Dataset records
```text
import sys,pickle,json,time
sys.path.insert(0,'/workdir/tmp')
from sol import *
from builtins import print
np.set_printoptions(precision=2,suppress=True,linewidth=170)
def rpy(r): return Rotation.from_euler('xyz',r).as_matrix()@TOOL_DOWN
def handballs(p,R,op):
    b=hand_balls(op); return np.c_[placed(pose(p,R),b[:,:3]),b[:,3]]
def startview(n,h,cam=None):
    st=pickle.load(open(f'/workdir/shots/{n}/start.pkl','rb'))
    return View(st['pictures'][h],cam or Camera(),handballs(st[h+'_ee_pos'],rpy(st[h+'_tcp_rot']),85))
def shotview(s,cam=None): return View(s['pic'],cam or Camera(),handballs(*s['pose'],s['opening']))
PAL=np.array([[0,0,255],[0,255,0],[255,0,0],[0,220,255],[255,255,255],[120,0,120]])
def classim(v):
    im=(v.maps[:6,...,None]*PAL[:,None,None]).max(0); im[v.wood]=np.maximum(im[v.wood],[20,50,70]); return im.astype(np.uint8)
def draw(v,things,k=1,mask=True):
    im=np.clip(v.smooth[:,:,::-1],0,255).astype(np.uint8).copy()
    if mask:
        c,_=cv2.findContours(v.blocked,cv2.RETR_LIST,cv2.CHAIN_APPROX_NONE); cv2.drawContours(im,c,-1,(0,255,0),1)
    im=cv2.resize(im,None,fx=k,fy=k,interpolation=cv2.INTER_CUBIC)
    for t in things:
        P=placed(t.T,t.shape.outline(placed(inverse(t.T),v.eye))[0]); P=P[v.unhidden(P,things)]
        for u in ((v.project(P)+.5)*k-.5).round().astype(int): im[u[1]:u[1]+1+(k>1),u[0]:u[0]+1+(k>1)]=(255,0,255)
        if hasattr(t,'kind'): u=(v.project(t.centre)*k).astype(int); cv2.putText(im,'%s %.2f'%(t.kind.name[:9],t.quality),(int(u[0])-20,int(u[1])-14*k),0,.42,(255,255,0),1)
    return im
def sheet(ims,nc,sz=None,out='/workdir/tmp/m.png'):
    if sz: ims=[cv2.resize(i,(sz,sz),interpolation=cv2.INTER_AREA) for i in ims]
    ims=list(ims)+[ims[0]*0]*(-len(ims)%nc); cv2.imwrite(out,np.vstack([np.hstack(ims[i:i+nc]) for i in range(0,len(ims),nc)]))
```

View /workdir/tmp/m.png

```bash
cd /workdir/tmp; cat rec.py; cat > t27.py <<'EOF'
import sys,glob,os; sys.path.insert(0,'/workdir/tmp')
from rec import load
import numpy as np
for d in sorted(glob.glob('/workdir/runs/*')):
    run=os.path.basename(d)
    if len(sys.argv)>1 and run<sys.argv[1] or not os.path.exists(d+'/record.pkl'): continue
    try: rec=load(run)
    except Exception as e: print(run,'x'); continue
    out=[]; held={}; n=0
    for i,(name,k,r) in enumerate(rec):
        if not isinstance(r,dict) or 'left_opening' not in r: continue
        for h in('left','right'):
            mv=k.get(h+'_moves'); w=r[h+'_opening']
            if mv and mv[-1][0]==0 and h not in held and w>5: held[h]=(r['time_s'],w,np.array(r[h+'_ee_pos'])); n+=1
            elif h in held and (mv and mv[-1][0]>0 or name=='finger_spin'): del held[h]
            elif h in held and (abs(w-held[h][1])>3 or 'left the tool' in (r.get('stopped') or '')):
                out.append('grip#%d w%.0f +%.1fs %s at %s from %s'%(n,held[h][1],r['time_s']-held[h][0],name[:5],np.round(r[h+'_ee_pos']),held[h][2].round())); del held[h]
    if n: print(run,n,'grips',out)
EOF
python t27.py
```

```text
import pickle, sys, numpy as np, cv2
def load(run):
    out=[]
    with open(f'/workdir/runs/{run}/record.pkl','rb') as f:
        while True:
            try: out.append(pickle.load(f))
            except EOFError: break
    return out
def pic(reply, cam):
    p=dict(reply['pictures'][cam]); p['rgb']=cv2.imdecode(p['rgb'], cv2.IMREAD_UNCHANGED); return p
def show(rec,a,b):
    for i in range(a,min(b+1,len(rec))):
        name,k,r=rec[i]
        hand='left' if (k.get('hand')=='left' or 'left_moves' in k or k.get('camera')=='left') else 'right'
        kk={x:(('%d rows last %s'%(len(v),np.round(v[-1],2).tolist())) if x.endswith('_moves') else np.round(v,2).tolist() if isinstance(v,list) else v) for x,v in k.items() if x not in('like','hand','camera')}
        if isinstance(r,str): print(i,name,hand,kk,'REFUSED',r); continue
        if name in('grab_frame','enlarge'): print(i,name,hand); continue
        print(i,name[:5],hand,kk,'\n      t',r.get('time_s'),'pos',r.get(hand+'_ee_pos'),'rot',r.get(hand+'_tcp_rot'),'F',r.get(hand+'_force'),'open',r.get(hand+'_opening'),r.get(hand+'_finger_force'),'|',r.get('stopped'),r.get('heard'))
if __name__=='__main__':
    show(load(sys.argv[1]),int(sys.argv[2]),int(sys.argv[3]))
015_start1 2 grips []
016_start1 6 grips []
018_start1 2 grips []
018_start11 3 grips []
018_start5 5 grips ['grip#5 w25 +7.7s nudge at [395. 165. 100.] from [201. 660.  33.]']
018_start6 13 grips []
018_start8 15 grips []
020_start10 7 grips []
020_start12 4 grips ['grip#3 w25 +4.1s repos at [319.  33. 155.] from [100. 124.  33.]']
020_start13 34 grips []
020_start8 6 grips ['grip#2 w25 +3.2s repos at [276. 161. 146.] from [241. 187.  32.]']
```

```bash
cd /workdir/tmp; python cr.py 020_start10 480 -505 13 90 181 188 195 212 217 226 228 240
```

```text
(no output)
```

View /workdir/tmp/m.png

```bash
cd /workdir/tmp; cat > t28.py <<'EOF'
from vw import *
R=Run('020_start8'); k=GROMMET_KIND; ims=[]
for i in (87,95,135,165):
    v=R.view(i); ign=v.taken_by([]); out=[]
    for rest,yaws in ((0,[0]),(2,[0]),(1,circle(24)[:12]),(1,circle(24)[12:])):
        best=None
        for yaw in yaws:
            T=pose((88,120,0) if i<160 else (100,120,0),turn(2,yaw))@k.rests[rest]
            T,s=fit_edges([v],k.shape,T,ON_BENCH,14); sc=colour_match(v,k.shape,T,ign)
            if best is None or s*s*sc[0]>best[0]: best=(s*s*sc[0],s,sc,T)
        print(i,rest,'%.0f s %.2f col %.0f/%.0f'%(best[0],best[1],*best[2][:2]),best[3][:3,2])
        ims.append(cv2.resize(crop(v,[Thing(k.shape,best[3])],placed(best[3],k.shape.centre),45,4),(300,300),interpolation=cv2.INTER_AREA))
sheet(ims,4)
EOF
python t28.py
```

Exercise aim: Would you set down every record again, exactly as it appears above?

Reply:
```text
import sys,pickle,json,time
sys.path.insert(0,'/workdir/tmp')
from sol import *
from builtins import print
np.set_printoptions(precision=2,suppress=True,linewidth=170)
def rpy(r): return Rotation.from_euler('xyz',r).as_matrix()@TOOL_DOWN
def handballs(p,R,op):
    b=hand_balls(op); return np.c_[placed(pose(p,R),b[:,:3]),b[:,3]]
def startview(n,h,cam=None):
    st=pickle.load(open(f'/workdir/shots/{n}/start.pkl','rb'))
    return View(st['pictures'][h],cam or Camera(),handballs(st[h+'_ee_pos'],rpy(st[h+'_tcp_rot']),85))
def shotview(s,cam=None): return View(s['pic'],cam or Camera(),handballs(*s['pose'],s['opening']))
PAL=np.array([[0,0,255],[0,255,0],[255,0,0],[0,220,255],[255,255,255],[120,0,120]])
def classim(v):
    im=(v.maps[:6,...,None]*PAL[:,None,None]).max(0); im[v.wood]=np.maximum(im[v.wood],[20,50,70]); return im.astype(np.uint8)
def draw(v,things,k=1,mask=True):
    im=np.clip(v.smooth[:,:,::-1],0,255).astype(np.uint8).copy()
    if mask:
        c,_=cv2.findContours(v.blocked,cv2.RETR_LIST,cv2.CHAIN_APPROX_NONE); cv2.drawContours(im,c,-1,(0,255,0),1)
    im=cv2.resize(im,None,fx=k,fy=k,interpolation=cv2.INTER_CUBIC)
    for t in things:
        P=placed(t.T,t.shape.outline(placed(inverse(t.T),v.eye))[0]); P=P[v.unhidden(P,things)]
        for u in ((v.project(P)+.5)*k-.5).round().astype(int): im[u[1]:u[1]+1+(k>1),u[0]:u[0]+1+(k>1)]=(255,0,255)
        if hasattr(t,'kind'): u=(v.project(t.centre)*k).astype(int); cv2.putText(im,'%s %.2f'%(t.kind.name[:9],t.quality),(int(u[0])-20,int(u[1])-14*k),0,.42,(255,255,0),1)
    return im
def sheet(ims,nc,sz=None,out='/workdir/tmp/m.png'):
    if sz: ims=[cv2.resize(i,(sz,sz),interpolation=cv2.INTER_AREA) for i in ims]
    ims=list(ims)+[ims[0]*0]*(-len(ims)%nc); cv2.imwrite(out,np.vstack([np.hstack(ims[i:i+nc]) for i in range(0,len(ims),nc)]))
```

View /workdir/tmp/m.png

```bash
cd /workdir/tmp; cat rec.py; cat > t27.py <<'EOF'
import sys,glob,os; sys.path.insert(0,'/workdir/tmp')
from rec import load
import numpy as np
for d in sorted(glob.glob('/workdir/runs/*')):
    run=os.path.basename(d)
    if len(sys.argv)>1 and run<sys.argv[1] or not os.path.exists(d+'/record.pkl'): continue
    try: rec=load(run)
    except Exception as e: print(run,'x'); continue
    out=[]; held={}; n=0
    for i,(name,k,r) in enumerate(rec):
        if not isinstance(r,dict) or 'left_opening' not in r: continue
        for h in('left','right'):
            mv=k.get(h+'_moves'); w=r[h+'_opening']
            if mv and mv[-1][0]==0 and h not in held and w>5: held[h]=(r['time_s'],w,np.array(r[h+'_ee_pos'])); n+=1
            elif h in held and (mv and mv[-1][0]>0 or name=='finger_spin'): del held[h]
            elif h in held and (abs(w-held[h][1])>3 or 'left the tool' in (r.get('stopped') or '')):
                out.append('grip#%d w%.0f +%.1fs %s at %s from %s'%(n,held[h][1],r['time_s']-held[h][0],name[:5],np.round(r[h+'_ee_pos']),held[h][2].round())); del held[h]
    if n: print(run,n,'grips',out)
EOF
python t27.py
```

```text
import pickle, sys, numpy as np, cv2
def load(run):
    out=[]
    with open(f'/workdir/runs/{run}/record.pkl','rb') as f:
        while True:
            try: out.append(pickle.load(f))
            except EOFError: break
    return out
def pic(reply, cam):
    p=dict(reply['pictures'][cam]); p['rgb']=cv2.imdecode(p['rgb'], cv2.IMREAD_UNCHANGED); return p
def show(rec,a,b):
    for i in range(a,min(b+1,len(rec))):
        name,k,r=rec[i]
        hand='left' if (k.get('hand')=='left' or 'left_moves' in k or k.get('camera')=='left') else 'right'
        kk={x:(('%d rows last %s'%(len(v),np.round(v[-1],2).tolist())) if x.endswith('_moves') else np.round(v,2).tolist() if isinstance(v,list) else v) for x,v in k.items() if x not in('like','hand','camera')}
        if isinstance(r,str): print(i,name,hand,kk,'REFUSED',r); continue
        if name in('grab_frame','enlarge'): print(i,name,hand); continue
        print(i,name[:5],hand,kk,'\n      t',r.get('time_s'),'pos',r.get(hand+'_ee_pos'),'rot',r.get(hand+'_tcp_rot'),'F',r.get(hand+'_force'),'open',r.get(hand+'_opening'),r.get(hand+'_finger_force'),'|',r.get('stopped'),r.get('heard'))
if __name__=='__main__':
    show(load(sys.argv[1]),int(sys.argv[2]),int(sys.argv[3]))
015_start1 2 grips []
016_start1 6 grips []
018_start1 2 grips []
018_start11 3 grips []
018_start5 5 grips ['grip#5 w25 +7.7s nudge at [395. 165. 100.] from [201. 660.  33.]']
018_start6 13 grips []
018_start8 15 grips []
020_start10 7 grips []
020_start12 4 grips ['grip#3 w25 +4.1s repos at [319.  33. 155.] from [100. 124.  33.]']
020_start13 34 grips []
020_start8 6 grips ['grip#2 w25 +3.2s repos at [276. 161. 146.] from [241. 187.  32.]']
```

```bash
cd /workdir/tmp; python cr.py 020_start10 480 -505 13 90 181 188 195 212 217 226 228 240
```

```text
(no output)
```

View /workdir/tmp/m.png

```bash
cd /workdir/tmp; cat > t28.py <<'EOF'
from vw import *
R=Run('020_start8'); k=GROMMET_KIND; ims=[]
for i in (87,95,135,165):
    v=R.view(i); ign=v.taken_by([]); out=[]
    for rest,yaws in ((0,[0]),(2,[0]),(1,circle(24)[:12]),(1,circle(24)[12:])):
        best=None
        for yaw in yaws:
            T=pose((88,120,0) if i<160 else (100,120,0),turn(2,yaw))@k.rests[rest]
            T,s=fit_edges([v],k.shape,T,ON_BENCH,14); sc=colour_match(v,k.shape,T,ign)
            if best is None or s*s*sc[0]>best[0]: best=(s*s*sc[0],s,sc,T)
        print(i,rest,'%.0f s %.2f col %.0f/%.0f'%(best[0],best[1],*best[2][:2]),best[3][:3,2])
        ims.append(cv2.resize(crop(v,[Thing(k.shape,best[3])],placed(best[3],k.shape.centre),45,4),(300,300),interpolation=cv2.INTER_AREA))
sheet(ims,4)
EOF
python t28.py
```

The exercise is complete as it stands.